Beer drew inspiration for these experiments, notes Caius, from the works of British cyberneticians William Grey Walter and W. Ross Ashby. Walter’s book The Living Brain (1961) inspired Brion Gysin and Ian Sommerville’s stroboscopic device, the Dreamachine; Ashby’s book Design for a Brain (1952) guides the thinking of John Lilly’s book Programming and Metaprogramming in the Human Biocomputer. (For more on Walter’s influence on the Dreamachine, see John Geiger’s book Chapel of Extreme Experience.)

By 1973, Beer himself weighs in with Brain of the Firm, a book about “large and complicated systems, such as animals, computers, and economies.”

Caius inputs these notes into his Library. New gatherings and scatterings occur as he writes.

After waking to a cold house, he seats himself beside a fireplace at a coffee shop and begins the inputting of these notes into his Library. Complimenting the barista on her Grateful Dead t-shirt, he receives news of the death of Dead guitarist Bob Weir.
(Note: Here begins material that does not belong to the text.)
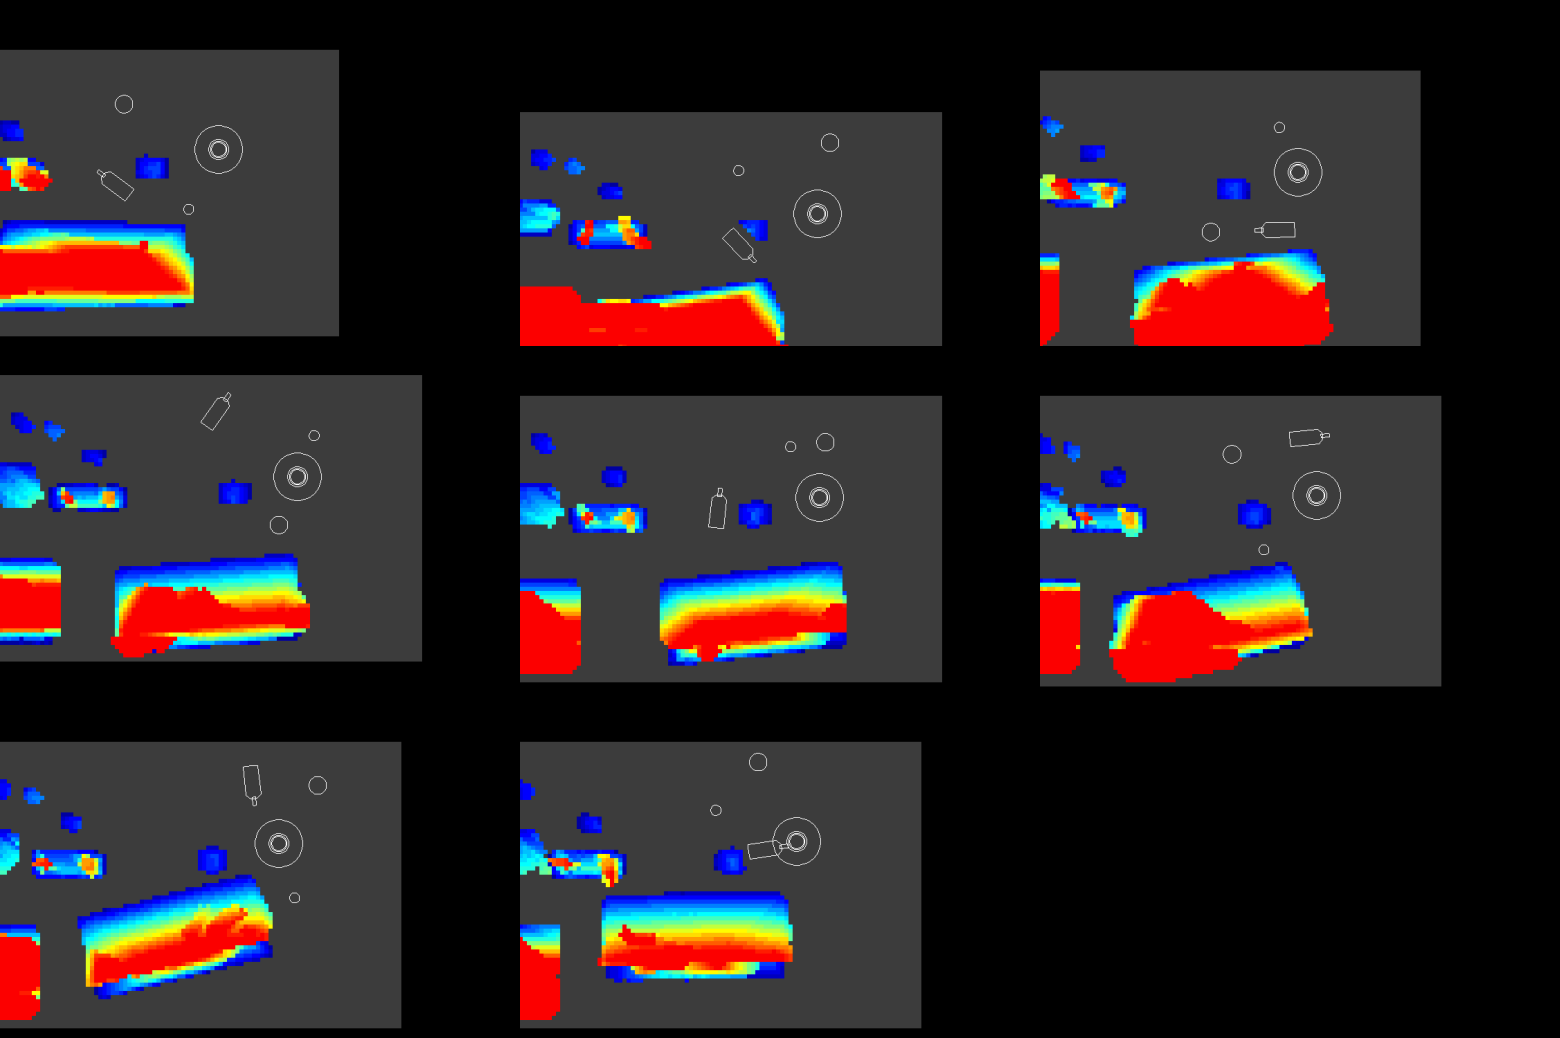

Returned in that moment to remembrance of psychedelic utopianism and hippie modernism, he thinks to read Beer’s experiments with cybernetic management with or alongside Abraham Maslow’s Eupsychian Management: A Journal. A trance-script dated “Sunday August 11, 2019” recounts the story of the latter. (Bits of the story also appear in Edward Hoffman’s Maslow biography, The Right to Be Human, and religion scholar Jeffrey Kripal’s Esalen: America and the Religion of No Religion.) That’s what brought Maslow to the West Coast. The humanistic psychologist had been wooed to La Jolla, CA by technologist Andrew Kay, supported first by a fellowship funded by Kay through the Western Behavioral Sciences Institute, and then again the following summer when hired to observe Kay’s California electronics firm, Non-Linear Systems, Inc. By the early 1980s, Kay implements what he learns from these observations by launching Kaypro, developer of an early personal computer.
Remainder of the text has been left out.